Antibiotika im Stall

Keine Massentierhaltung ohne Medikamente
Sehr viele Hühner in Bodenhaltung

In der Bodenhaltung leben tausende Hühner dicht an dicht in einem geschlossenen Gebäude. Ansteckungsgefahr: Sehr groß.
© branex / Fotolia

In der industriellen Tierhaltung werden die Tiere an die Haltungsform angepasst. Auf möglichst wenig Platz, in möglichst kurzer Zeit und mit möglichst wenig menschlicher Arbeitskraft sollen sie wachsen, Milch geben oder Eier legen. Schnelle und hohe Leistung ist das wichtigste Kriterium für die Zucht und darauf ist die Fütterung ausgelegt. Dazu kommen die enge Haltung vieler Tiere in einem Stall und die hygienischen Zustände. Diese Haltung macht die Tiere krank.

Diese Form der Tierhaltung funktioniert nicht ohne Medikamente. Antibiotika, Mittel gegen Parasiten, Hormone, Psychopharmaka und Schmerzmittel sind Alltag in den Ställen. Ohne sie würden die Tiere in dem System nicht "funktionieren". Wer dagegen Tiere gesund und tiergerecht hält, kommt mit sehr viel weniger Medikamenten aus. Die Auseinandersetzung um Tierarzneimitteln ist daher eine Auseinandersetzung um das System der Tierhaltung insgesamt. Und sie ist dringend notwendig, denn der massive Einsatz von Arzneimitteln in den Ställen bedroht zunehmend auch die Gesundheit der Menschen.

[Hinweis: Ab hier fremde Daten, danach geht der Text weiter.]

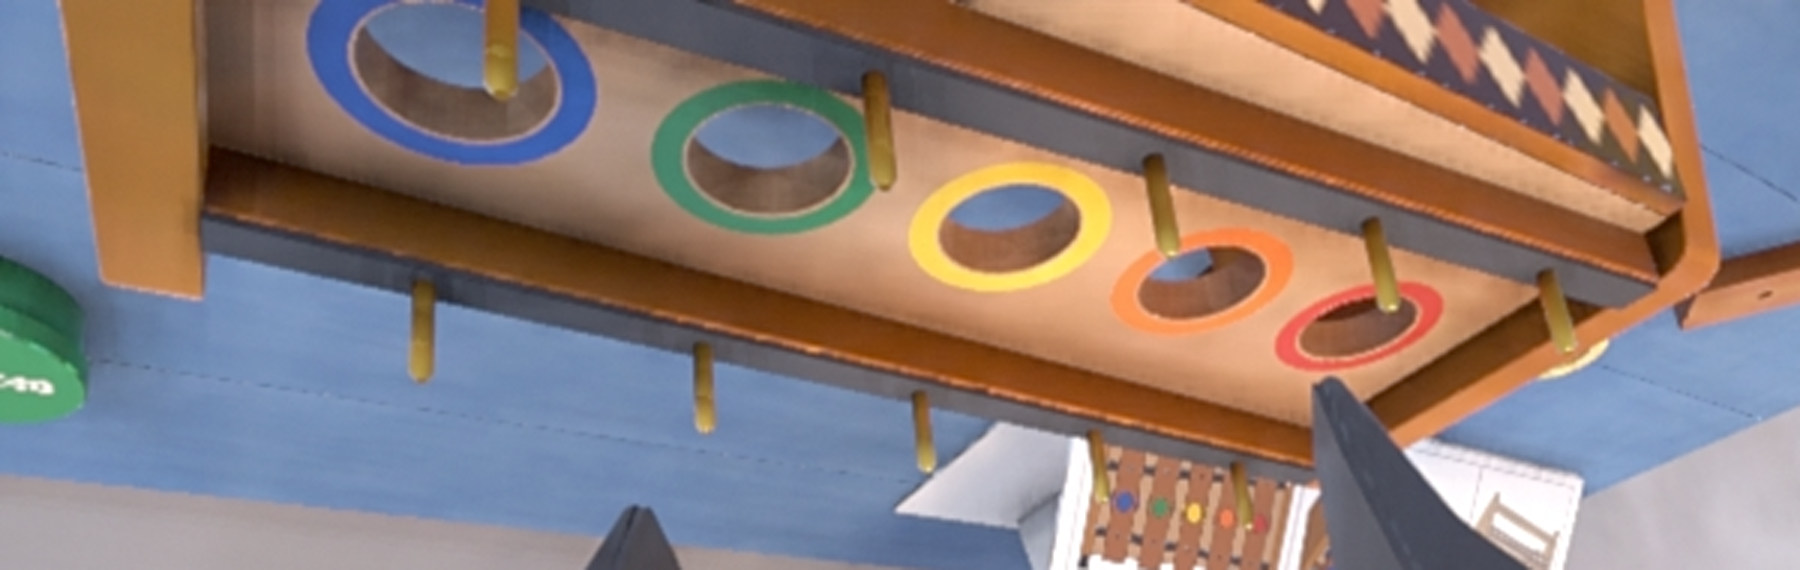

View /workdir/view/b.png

Uns droht eine Welt ohne wirksame Antibiotika
Bakterien

Ohne wirksame Antibiotika fehlt uns das wichtigste Mittel zur Bekämpfung bakterieller Krankheitserreger.
© Sebastian Kaulitzki / Fotolia

Antibiotika sind Medikamente, die Bakterien und andere Mikroorganismen hemmen oder töten. Ihre Entdeckung und Nutzung war einer der wichtigsten Fortschritte in der Medizin und führte zum Sieg über viele zuvor tödliche Krankheiten. Doch die Lebensdauer eines Antibiotikums ist begrenzt: Die Mikroorganismen passen sich mit der Zeit an die Wirkstoffe an und werden so resistent. Bakterien, die gegen mehrere Antibiotika resistent sind, werden ein immer größeres Problem. Wer sich mit multiresistenten Keimen infiziert, gegen die kein gängiges Antibiotikum mehr hilft, kann sogar an einfachen Infektionen sterben. Uns droht ein post-antibiotisches Zeitalter.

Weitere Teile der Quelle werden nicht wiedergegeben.